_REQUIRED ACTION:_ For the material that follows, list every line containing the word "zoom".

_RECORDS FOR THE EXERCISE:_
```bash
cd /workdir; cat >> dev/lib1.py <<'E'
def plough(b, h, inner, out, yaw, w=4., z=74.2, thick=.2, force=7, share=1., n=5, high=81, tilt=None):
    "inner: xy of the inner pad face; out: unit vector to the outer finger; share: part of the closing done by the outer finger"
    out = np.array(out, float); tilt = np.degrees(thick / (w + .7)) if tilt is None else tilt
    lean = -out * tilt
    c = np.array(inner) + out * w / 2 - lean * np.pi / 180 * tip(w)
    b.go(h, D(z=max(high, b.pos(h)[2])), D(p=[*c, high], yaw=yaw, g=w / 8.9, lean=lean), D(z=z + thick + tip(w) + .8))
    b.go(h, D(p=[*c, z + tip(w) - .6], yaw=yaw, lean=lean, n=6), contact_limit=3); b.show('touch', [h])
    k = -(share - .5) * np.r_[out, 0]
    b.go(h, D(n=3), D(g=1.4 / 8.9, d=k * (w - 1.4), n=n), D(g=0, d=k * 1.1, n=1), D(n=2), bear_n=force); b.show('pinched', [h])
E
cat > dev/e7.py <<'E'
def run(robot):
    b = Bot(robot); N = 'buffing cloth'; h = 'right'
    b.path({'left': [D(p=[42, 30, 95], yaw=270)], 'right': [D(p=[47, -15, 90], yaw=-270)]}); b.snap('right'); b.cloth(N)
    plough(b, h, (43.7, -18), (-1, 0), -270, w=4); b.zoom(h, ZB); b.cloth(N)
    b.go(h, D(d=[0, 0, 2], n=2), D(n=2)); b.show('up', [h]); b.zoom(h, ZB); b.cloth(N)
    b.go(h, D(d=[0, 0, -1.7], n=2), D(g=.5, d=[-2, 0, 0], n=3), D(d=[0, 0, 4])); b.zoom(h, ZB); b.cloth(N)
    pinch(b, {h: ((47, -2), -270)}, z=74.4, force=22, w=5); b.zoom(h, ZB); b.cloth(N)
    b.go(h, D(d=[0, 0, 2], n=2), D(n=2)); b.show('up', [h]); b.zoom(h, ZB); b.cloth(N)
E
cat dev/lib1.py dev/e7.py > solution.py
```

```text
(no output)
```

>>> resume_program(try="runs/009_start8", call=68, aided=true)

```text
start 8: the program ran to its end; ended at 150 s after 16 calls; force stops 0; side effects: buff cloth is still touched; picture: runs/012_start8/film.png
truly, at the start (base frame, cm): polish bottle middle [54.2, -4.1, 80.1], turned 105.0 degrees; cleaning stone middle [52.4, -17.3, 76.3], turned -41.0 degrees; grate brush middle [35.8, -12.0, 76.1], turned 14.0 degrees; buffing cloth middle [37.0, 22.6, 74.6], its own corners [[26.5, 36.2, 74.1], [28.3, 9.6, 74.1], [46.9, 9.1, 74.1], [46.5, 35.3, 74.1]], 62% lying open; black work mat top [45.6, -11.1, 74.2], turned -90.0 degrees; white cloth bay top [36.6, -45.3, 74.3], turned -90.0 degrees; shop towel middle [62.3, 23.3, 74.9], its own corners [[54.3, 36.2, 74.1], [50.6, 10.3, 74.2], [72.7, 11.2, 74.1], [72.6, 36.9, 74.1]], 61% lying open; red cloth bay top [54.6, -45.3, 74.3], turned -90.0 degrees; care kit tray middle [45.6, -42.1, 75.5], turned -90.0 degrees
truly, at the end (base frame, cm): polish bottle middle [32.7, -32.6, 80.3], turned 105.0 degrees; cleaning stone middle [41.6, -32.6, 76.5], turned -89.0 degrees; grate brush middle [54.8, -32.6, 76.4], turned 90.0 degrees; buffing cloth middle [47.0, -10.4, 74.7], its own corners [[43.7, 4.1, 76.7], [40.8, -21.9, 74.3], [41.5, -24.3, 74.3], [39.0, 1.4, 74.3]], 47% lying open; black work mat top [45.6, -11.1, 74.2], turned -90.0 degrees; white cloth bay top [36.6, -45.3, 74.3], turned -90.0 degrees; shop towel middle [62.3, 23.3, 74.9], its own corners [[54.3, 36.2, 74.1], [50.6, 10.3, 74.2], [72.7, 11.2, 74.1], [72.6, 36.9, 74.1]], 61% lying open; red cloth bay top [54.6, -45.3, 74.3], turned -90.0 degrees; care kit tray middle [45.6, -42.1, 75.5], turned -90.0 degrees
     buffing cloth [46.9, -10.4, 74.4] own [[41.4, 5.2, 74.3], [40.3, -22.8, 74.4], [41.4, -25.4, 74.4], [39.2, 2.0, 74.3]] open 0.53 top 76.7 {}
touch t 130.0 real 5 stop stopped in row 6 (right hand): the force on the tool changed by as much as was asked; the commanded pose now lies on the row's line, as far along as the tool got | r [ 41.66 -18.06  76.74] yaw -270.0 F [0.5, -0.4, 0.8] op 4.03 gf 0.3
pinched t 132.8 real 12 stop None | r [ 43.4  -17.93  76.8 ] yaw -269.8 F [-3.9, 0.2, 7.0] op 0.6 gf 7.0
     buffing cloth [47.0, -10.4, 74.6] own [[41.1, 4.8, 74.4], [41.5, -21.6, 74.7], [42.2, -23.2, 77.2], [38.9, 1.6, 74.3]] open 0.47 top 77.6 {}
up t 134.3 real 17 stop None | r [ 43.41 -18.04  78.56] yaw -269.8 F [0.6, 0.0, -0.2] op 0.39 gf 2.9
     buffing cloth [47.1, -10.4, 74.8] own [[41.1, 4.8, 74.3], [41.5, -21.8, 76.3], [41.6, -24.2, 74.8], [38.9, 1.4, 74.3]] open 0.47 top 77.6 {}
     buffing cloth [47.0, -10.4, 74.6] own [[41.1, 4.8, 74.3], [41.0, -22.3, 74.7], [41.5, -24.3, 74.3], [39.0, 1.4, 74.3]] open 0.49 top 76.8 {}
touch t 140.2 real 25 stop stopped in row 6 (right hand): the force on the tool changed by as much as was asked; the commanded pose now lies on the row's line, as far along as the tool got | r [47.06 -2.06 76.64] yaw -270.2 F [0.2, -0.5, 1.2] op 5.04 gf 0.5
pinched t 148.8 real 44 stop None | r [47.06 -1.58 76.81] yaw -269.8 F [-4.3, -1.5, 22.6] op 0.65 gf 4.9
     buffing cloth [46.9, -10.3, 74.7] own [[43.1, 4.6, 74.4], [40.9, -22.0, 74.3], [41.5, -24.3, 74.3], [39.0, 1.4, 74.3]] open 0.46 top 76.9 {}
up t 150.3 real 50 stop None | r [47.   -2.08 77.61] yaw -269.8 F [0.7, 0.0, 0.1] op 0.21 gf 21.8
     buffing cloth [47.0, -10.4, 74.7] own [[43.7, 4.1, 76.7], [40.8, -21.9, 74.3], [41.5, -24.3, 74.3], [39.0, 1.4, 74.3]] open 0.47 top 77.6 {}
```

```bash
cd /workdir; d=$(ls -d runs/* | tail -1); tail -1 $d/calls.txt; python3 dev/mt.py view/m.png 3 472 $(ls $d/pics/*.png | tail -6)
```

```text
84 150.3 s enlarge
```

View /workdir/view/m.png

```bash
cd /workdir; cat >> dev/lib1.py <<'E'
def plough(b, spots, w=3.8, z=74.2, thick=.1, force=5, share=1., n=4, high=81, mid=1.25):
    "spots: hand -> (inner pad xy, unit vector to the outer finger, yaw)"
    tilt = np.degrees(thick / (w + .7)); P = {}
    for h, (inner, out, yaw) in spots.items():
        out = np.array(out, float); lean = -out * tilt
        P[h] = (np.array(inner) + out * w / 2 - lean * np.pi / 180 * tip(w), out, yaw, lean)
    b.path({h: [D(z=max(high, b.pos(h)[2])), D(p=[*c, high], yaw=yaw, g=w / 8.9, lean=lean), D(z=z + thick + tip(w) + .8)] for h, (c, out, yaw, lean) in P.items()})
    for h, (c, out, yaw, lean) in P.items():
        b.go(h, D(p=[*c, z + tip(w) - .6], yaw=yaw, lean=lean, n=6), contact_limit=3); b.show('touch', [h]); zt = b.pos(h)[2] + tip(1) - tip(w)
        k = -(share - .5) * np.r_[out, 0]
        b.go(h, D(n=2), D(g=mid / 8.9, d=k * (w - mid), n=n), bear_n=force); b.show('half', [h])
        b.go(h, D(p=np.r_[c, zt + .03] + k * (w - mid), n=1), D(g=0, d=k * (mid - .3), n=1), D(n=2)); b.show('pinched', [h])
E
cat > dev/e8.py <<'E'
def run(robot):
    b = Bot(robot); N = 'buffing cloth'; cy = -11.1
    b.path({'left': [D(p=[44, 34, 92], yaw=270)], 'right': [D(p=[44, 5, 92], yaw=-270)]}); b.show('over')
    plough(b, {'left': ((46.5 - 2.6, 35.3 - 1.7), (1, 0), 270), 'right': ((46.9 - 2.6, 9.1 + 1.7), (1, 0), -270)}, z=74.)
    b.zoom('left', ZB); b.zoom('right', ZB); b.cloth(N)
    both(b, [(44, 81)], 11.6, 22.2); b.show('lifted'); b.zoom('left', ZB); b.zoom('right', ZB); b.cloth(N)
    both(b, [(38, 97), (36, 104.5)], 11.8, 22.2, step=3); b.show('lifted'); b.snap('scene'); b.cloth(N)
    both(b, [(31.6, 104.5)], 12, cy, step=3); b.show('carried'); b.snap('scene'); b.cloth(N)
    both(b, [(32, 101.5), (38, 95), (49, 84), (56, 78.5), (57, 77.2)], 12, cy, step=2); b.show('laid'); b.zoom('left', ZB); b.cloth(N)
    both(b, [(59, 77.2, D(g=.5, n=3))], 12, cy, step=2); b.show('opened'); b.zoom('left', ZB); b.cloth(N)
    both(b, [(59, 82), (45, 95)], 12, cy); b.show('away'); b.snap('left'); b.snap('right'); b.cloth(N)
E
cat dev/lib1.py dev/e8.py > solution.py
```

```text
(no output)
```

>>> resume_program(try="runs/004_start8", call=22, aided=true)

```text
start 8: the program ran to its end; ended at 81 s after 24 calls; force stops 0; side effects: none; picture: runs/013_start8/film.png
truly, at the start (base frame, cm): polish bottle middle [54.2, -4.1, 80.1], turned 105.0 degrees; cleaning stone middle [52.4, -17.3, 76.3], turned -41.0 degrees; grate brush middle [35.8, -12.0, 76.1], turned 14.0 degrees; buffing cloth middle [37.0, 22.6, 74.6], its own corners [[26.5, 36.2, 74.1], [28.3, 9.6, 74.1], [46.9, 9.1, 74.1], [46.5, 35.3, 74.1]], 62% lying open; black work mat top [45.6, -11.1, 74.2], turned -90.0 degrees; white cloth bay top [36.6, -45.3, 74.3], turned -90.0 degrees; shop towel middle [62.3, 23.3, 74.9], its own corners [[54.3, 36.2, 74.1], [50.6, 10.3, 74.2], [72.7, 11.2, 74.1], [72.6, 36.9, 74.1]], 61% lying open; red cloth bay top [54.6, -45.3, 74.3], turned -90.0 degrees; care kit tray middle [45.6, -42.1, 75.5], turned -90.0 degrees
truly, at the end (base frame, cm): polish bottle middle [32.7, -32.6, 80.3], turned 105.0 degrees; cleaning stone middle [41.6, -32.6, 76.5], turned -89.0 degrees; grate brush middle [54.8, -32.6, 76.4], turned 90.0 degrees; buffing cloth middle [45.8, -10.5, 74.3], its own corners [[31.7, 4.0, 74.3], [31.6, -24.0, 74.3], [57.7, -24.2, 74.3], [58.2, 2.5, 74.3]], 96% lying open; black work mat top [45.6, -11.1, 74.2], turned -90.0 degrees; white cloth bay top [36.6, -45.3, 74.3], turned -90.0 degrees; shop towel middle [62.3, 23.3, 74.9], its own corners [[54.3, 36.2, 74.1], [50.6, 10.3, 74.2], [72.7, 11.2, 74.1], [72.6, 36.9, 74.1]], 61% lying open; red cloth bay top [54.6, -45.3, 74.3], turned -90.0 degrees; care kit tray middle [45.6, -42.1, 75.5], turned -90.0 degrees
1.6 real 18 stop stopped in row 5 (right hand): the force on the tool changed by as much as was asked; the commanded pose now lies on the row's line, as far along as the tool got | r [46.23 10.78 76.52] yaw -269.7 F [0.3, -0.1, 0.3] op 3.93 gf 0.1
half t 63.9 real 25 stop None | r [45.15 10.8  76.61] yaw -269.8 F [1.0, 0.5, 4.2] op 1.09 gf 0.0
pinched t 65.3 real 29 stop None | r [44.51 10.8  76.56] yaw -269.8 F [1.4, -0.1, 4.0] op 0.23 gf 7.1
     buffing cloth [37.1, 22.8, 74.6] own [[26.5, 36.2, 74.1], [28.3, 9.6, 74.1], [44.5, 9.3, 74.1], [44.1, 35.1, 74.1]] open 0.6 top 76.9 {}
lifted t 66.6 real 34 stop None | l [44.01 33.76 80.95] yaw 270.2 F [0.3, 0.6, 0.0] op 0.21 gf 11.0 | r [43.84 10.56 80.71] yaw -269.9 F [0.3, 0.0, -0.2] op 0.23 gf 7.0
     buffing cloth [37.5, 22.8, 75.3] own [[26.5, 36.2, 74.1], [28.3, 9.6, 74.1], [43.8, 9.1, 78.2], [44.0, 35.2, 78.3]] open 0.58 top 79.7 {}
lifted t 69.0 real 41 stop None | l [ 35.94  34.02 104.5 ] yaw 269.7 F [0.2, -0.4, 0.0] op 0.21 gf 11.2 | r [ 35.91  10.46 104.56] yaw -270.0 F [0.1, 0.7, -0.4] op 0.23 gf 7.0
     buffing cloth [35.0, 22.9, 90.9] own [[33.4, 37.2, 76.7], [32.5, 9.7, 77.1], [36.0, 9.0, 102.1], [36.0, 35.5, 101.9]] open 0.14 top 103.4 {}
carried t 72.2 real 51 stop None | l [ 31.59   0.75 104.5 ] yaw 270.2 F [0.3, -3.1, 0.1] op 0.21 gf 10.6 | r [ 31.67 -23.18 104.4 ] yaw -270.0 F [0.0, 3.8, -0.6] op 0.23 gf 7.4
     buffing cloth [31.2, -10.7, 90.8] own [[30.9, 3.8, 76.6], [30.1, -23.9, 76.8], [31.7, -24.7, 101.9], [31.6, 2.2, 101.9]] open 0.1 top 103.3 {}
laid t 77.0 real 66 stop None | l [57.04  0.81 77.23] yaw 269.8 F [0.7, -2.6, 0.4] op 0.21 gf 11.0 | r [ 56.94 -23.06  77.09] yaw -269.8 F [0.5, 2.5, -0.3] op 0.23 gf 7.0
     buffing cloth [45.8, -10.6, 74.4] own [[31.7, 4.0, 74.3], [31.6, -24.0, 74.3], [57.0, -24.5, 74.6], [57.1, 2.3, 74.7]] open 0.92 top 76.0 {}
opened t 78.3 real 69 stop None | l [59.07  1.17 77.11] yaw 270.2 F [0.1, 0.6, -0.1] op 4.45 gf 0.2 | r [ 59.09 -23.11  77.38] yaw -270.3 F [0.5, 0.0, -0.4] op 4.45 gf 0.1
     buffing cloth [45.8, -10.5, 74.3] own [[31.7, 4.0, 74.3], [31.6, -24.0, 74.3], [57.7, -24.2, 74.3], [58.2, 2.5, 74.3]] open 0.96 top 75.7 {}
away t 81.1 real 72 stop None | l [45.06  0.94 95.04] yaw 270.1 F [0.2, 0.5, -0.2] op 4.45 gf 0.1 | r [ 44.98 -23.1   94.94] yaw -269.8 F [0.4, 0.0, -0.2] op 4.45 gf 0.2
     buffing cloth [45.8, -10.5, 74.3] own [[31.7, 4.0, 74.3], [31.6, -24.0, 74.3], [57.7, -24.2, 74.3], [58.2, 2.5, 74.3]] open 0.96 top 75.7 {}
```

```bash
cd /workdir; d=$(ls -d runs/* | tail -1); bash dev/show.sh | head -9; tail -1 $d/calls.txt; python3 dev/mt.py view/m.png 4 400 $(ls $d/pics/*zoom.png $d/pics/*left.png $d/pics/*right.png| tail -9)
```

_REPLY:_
    plough(b, h, (43.7, -18), (-1, 0), -270, w=4); b.zoom(h, ZB); b.cloth(N)
    b.go(h, D(d=[0, 0, 2], n=2), D(n=2)); b.show('up', [h]); b.zoom(h, ZB); b.cloth(N)
    b.go(h, D(d=[0, 0, -1.7], n=2), D(g=.5, d=[-2, 0, 0], n=3), D(d=[0, 0, 4])); b.zoom(h, ZB); b.cloth(N)
    pinch(b, {h: ((47, -2), -270)}, z=74.4, force=22, w=5); b.zoom(h, ZB); b.cloth(N)
    b.go(h, D(d=[0, 0, 2], n=2), D(n=2)); b.show('up', [h]); b.zoom(h, ZB); b.cloth(N)
    b.zoom('left', ZB); b.zoom('right', ZB); b.cloth(N)
    both(b, [(44, 81)], 11.6, 22.2); b.show('lifted'); b.zoom('left', ZB); b.zoom('right', ZB); b.cloth(N)
    both(b, [(32, 101.5), (38, 95), (49, 84), (56, 78.5), (57, 77.2)], 12, cy, step=2); b.show('laid'); b.zoom('left', ZB); b.cloth(N)
    both(b, [(59, 77.2, D(g=.5, n=3))], 12, cy, step=2); b.show('opened'); b.zoom('left', ZB); b.cloth(N)
cd /workdir; d=$(ls -d runs/* | tail -1); bash dev/show.sh | head -9; tail -1 $d/calls.txt; python3 dev/mt.py view/m.png 4 400 $(ls $d/pics/*zoom.png $d/pics/*left.png $d/pics/*right.png| tail -9)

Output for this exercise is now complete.